BT’s (BT.A) shares have dropped 20%, wiping almost £7 billion off the telecoms firm’s value following today’s announcement that its investigation into its Italian operations had been more serious than previously reported, with sales overstated and costs understated over several years.
The adjustments identified now total £530 million, versus its previous estimate of £145 million. In addition, management announced that the U.K. public sector and international corporate markets have deteriorated. In total, it now expects sales excluding the acquisition of EE to be roughly flat this year and next year, and EBITDA to be lower. We expect to reduce our fair value estimate for the shares to £3.70 from £4. There is no change to our narrow moat rating.

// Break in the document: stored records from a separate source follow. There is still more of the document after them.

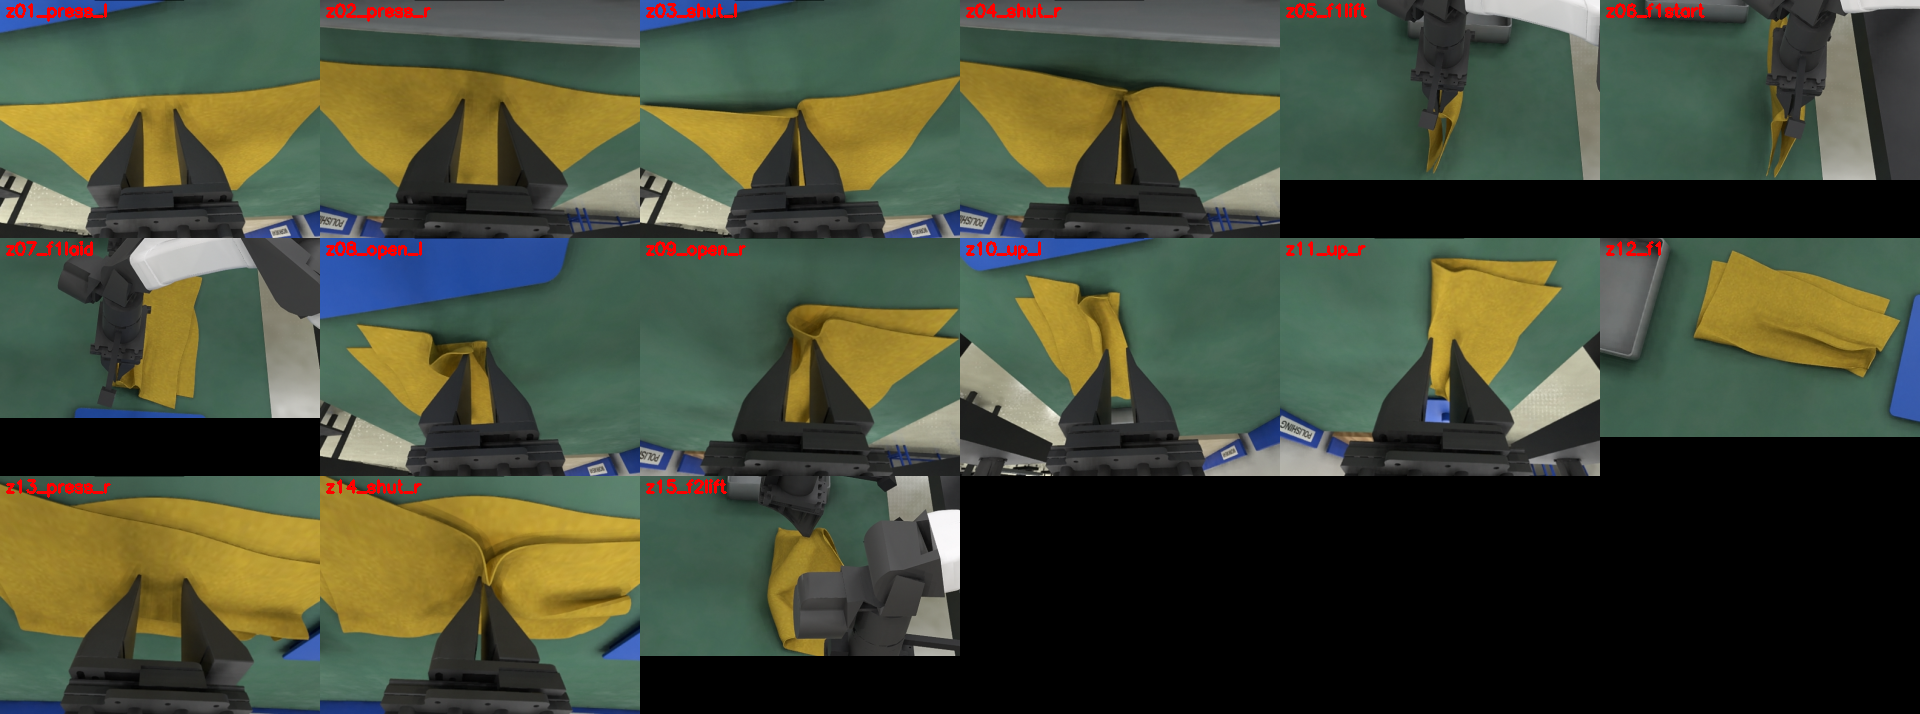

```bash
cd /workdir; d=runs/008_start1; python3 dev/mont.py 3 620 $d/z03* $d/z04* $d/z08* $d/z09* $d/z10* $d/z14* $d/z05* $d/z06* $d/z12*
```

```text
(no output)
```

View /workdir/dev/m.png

However, we think the market has overreacted and the shares are now undervalued. We believe the market is projecting that similar accounting shenanigans have occurred in other countries. While we acknowledge that this is a risk, we don't believe it is likely. We also believe what happened in Italy is different from what happened in the global services division in 2009, when BT booked revenue and costs based on several very large partially completed projects that turned out to have much higher costs than originally estimated.
We think the Italian issues were smaller, but over a longer time period. We believe management knew it was being aggressive, but expected the economy would bail it out, which it hasn't. The Italian management team has been replaced.
Elsewhere, the firm continues to expand its fibre broadband subscriber base and the retail division is growing nicely. We are also pleased to see the firm begin to charge its broadband customers who are on low-end packages for access to its sports channels. This is something we believe is necessary for the firm to have any chance of generating a decent return on its sports programming investment.